Ambos analistas advirtieron que, de mantenerse y agravarse, la escalada de ataques armados en Colombia podría generar repercusiones en Costa Rica, aunque los efectos del conflicto histórico en general ya impactan el país.
Según Carlos Murillo, una de las posibles consecuencias del conflicto entre estas agrupaciones y el Estado colombiano es que sus miembros puedan abandonar Colombia y trasladarse a otros países, incluido Costa Rica.
“El que se generalice la violencia de ese tipo en Colombia significa que algunos grupos tendrían que salir del país y buscar adónde podrían llegar. Aquí tienen contrapartes y socios, por lo que podrían terminar en Costa Rica”, señaló.
Según el académico, esto debería generar preocupación en el país, ya que la llegada de estos grupos podría atraer a otras organizaciones con conflictos previos con ellos, lo que incrementaría la violencia y trasladaría el conflicto a Costa Rica.
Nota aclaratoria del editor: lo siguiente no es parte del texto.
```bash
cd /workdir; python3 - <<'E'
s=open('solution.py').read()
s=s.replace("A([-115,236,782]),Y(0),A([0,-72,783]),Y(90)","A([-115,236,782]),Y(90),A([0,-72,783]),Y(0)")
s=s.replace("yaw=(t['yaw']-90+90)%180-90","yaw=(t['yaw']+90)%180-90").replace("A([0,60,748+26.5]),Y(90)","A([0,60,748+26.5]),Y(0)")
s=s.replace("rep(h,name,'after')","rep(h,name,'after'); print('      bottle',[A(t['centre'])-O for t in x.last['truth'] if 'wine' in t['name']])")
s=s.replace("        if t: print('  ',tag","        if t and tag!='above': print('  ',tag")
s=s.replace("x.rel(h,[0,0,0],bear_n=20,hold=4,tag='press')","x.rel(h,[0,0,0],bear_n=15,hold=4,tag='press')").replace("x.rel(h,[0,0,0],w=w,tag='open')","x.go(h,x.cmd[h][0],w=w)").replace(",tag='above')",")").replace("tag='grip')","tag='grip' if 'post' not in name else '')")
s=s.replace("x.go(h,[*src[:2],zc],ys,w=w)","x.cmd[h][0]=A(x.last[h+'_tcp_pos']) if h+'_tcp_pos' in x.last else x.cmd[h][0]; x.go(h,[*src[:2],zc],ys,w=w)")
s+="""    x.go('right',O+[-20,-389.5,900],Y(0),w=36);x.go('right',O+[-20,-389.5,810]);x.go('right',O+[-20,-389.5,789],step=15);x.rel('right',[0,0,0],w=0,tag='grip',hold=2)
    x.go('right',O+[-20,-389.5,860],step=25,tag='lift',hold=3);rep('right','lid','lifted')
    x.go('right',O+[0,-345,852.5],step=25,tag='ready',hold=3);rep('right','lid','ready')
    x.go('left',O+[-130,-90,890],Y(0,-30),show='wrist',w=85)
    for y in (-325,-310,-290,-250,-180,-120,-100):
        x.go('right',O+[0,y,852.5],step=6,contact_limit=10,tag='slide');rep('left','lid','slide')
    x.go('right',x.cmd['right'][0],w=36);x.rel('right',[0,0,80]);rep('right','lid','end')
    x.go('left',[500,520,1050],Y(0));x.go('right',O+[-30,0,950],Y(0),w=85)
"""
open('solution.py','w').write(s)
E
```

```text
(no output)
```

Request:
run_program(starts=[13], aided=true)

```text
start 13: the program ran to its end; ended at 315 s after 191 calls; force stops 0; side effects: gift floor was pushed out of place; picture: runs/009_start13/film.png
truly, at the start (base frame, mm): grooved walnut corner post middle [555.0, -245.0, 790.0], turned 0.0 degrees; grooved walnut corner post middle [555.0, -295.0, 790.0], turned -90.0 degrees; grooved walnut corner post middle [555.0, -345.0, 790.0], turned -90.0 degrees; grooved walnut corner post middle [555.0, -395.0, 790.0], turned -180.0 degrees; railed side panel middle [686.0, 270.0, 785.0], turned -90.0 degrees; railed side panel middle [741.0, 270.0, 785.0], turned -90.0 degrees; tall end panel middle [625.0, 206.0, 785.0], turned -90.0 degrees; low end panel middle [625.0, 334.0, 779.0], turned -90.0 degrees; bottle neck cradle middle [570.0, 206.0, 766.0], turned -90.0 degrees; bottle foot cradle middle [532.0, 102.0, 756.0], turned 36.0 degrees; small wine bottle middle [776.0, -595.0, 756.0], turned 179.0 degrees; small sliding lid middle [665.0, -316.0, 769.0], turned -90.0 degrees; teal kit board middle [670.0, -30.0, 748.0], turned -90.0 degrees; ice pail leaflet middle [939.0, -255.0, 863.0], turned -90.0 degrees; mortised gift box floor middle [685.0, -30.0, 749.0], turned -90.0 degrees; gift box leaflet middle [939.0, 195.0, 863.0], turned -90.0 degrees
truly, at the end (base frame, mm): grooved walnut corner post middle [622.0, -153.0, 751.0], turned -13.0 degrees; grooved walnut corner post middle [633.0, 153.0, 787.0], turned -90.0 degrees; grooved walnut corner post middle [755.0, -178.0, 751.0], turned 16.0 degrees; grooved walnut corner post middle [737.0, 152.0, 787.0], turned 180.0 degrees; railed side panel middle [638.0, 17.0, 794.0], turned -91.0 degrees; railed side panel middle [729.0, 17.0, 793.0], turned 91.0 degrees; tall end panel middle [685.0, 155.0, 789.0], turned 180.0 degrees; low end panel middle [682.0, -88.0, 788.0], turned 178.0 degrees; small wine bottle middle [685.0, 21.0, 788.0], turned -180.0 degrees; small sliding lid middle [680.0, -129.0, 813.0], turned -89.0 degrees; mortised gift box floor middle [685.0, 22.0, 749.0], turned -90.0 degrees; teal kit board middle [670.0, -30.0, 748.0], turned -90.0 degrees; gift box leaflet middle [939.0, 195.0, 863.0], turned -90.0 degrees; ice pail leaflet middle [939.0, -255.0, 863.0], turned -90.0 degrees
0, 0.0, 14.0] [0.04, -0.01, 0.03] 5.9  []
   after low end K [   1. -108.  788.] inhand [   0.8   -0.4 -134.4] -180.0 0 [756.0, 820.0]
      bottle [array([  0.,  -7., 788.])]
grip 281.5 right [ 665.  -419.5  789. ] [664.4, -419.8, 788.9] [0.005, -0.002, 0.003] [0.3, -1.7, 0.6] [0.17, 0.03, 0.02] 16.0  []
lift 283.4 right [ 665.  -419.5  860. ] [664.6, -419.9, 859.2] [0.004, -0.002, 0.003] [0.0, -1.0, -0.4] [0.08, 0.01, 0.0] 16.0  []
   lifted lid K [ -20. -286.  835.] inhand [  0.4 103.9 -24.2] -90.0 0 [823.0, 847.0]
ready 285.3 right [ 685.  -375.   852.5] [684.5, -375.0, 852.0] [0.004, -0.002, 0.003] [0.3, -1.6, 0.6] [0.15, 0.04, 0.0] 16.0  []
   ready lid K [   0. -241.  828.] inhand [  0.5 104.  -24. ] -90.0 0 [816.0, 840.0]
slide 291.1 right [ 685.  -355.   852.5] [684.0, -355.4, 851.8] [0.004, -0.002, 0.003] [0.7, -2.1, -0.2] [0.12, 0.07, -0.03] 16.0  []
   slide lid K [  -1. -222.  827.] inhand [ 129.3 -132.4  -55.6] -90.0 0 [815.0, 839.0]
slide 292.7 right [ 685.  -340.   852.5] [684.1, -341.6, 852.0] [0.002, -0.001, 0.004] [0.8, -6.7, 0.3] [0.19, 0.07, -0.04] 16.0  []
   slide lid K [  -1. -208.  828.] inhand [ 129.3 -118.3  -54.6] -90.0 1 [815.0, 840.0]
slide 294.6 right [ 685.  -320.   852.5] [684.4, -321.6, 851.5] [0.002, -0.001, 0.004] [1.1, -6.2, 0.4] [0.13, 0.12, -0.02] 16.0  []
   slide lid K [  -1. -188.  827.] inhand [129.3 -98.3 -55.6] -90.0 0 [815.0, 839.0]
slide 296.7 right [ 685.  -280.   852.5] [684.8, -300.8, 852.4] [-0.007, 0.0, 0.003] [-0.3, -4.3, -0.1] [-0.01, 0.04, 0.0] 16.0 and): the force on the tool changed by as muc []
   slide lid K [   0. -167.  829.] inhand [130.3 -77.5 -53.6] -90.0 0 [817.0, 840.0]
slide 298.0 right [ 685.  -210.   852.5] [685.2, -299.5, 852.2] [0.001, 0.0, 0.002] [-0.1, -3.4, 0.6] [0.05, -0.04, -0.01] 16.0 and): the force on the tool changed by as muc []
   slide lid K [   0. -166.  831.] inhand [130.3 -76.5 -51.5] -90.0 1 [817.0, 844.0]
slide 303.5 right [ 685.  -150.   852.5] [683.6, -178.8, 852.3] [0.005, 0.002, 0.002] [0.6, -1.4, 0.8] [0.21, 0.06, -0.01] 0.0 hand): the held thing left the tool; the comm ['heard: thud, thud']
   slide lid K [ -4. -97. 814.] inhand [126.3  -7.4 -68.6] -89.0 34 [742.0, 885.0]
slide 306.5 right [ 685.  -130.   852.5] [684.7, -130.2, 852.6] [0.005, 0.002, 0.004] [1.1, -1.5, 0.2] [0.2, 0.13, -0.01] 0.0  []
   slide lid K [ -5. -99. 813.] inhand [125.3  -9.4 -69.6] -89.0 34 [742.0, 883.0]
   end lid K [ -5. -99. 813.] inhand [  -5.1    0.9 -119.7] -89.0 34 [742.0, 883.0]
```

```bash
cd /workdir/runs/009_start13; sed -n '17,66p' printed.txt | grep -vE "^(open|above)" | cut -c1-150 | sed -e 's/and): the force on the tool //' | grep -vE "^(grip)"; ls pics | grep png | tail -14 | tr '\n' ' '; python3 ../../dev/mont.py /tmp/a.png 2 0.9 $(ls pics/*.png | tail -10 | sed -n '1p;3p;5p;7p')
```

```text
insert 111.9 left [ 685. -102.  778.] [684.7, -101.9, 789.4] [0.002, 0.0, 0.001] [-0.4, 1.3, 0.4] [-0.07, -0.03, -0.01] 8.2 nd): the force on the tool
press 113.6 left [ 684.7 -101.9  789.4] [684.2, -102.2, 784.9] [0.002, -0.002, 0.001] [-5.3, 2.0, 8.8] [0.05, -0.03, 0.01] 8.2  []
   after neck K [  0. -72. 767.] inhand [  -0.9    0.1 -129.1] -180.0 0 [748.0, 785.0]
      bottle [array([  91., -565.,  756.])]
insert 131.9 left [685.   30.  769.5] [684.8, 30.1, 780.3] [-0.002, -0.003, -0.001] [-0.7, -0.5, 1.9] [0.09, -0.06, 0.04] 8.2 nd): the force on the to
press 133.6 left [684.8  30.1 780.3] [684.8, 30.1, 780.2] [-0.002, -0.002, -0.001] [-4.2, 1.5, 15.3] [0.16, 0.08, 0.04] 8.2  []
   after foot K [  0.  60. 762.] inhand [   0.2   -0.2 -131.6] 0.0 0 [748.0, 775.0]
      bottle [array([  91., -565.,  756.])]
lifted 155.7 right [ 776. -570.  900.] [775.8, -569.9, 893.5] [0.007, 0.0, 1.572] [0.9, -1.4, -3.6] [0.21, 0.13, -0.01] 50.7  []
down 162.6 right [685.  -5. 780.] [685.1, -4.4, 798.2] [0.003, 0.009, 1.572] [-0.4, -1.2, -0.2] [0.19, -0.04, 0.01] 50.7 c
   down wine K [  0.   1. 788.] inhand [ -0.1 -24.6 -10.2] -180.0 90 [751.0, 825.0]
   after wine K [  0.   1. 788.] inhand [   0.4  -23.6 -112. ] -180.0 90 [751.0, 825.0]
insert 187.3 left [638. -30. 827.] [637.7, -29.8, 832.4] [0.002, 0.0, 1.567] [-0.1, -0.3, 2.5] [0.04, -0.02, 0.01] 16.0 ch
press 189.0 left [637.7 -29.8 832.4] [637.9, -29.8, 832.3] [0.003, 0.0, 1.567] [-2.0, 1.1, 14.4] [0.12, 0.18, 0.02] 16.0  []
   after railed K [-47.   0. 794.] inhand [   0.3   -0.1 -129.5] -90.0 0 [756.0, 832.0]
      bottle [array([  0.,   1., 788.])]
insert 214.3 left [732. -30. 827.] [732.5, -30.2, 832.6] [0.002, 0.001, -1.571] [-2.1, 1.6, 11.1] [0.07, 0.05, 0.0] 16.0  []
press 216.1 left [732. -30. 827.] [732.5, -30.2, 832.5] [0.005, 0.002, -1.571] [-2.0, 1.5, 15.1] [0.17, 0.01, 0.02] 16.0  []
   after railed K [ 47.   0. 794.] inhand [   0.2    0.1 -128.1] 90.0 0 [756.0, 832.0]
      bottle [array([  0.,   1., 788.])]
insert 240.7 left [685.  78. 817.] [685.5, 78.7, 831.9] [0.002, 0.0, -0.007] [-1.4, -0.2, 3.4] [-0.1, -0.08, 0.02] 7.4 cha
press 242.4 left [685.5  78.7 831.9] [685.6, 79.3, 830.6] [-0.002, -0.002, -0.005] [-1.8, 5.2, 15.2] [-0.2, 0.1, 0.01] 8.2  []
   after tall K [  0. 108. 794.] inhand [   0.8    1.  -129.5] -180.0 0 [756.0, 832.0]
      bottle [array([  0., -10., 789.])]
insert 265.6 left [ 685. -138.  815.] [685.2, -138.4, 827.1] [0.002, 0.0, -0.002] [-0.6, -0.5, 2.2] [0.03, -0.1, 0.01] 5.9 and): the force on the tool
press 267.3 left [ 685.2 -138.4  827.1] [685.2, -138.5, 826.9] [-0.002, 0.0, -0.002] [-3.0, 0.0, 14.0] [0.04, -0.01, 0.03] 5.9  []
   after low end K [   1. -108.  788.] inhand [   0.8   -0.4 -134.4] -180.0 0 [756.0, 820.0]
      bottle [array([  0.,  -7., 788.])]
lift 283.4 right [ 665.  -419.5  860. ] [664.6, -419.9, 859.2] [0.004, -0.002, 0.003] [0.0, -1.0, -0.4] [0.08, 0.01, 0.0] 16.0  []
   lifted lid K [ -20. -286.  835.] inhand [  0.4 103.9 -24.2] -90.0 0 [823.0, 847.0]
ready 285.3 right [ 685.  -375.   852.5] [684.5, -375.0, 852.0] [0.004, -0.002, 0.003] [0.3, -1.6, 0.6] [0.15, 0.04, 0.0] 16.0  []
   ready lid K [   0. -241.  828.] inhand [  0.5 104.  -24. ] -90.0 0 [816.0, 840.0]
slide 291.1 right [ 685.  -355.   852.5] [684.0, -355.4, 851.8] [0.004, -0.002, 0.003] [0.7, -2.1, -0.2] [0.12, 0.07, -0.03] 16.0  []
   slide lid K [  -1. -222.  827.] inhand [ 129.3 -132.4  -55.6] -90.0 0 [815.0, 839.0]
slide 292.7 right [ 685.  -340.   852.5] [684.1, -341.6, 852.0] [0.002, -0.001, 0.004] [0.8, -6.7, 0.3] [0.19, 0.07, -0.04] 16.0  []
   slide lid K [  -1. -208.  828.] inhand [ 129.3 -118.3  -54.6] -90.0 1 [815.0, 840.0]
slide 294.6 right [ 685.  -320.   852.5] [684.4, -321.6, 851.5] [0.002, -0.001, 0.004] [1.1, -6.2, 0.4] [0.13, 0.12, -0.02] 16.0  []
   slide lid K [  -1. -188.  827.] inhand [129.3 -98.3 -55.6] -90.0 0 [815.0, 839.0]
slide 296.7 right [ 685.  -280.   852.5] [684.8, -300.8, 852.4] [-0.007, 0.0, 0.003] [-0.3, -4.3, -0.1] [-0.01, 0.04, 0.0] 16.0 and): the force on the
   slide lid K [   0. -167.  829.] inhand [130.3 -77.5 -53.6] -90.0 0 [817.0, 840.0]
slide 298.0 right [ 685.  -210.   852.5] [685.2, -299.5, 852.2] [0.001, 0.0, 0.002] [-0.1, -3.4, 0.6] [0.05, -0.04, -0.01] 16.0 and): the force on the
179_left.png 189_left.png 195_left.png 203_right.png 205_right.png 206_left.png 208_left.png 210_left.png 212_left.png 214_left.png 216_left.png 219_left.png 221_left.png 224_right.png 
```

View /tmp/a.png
Luis Diego Segura, por su parte, agregó que la reciente expansión de la producción de cocaína en Colombia, que redujo los precios y modificó las dinámicas de pago del crimen organizado, también repercute en Costa Rica.
Según el analista, las redes locales reciben cada vez más cocaína como forma de pago, lo que inunda el mercado, provoca disputas por el control de las plazas y empuja a grupos costarricenses a exportar directamente a Estados Unidos y Europa para convertir la droga en dinero.
Ante este panorama, Murillo recordó que el Estado costarricense debe prepararse y comprender mejor el funcionamiento del crimen organizado para enfrentarlo de manera efectiva. Asimismo, enfatizó la necesidad de establecer, a nivel regional y global, estrategias coordinadas entre países para combatir este tipo de organizaciones.